Gooding himself, who was fine in "Jerry McGuire" is an embarrassment here. His most notable achievement is sprinting down a New Orleans street with two cop cars in pursuit. No one else distinguishes himself or herself, though Marianne Jean-Baptiste carries her weight as a friendly and principled lawyer, and Mark Pellegrino is creepy enough to pass as a professor, never mind a serial killer. He has a face that resonates with Crispin Glover's, for what it's worth, and it's probably worth a lot to an informed movie freak.

The direction, quite simply, can be described as "pedestrian." We see a scene of passion on the staircase. A man sweeps a half-naked woman up in his arms and carries her up to her room. How many times have you seen a dissolve into the camera following a trail of discarded garments slowly up to the woman's bed? Don't fib, now. But, actually, there's a surprise at the end of this shot -- because there is nobody in the bed! A cut gives us a distant shot of the standard movie kind of human coupling: they're both naked, he has her pinned against the wall, and her legs are around his hips. I'm not sure anyone really DOES something as uncomfortable as that but it's become a movie convention, like the thumbs up/ thumbs down gesture in Roman amphitheaters, which the Romans never did.

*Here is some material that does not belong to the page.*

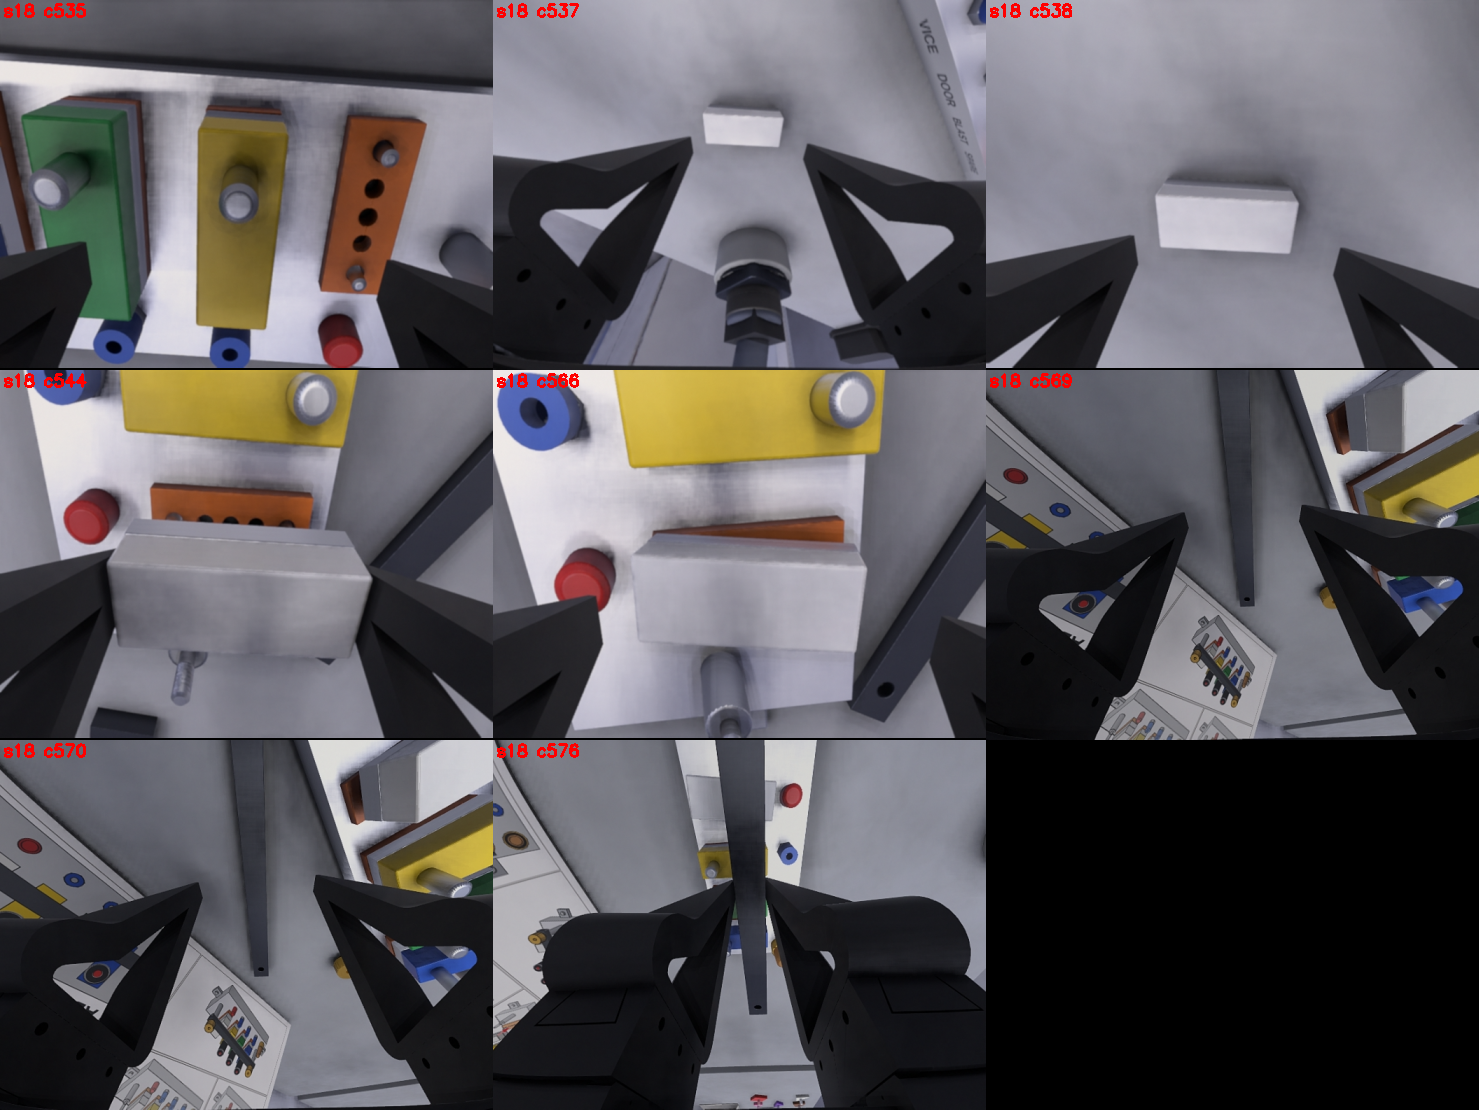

Well, why go on? The sad thing is that it's kind of a neat idea -- framing a despised lawyer this way, even if you do drag in Faust. Simply put, though, it's too bad it wasn't better done.

Reviewed by blanche-27 / 10

A pleasant surprise

I rented this movie having never heard of it or Rowdy Herrington. I became an instant fan. The film is very good and so is the script. I admit to having figured it out but that was part of the fun. It's not a huge film starring Michael Douglas and budgeted by Warners but so often one rents a film that looks promising and it's simply awful. This was quite good and probably should have gotten more attention at the time it was released (if it indeed was released to theaters, which it should have been).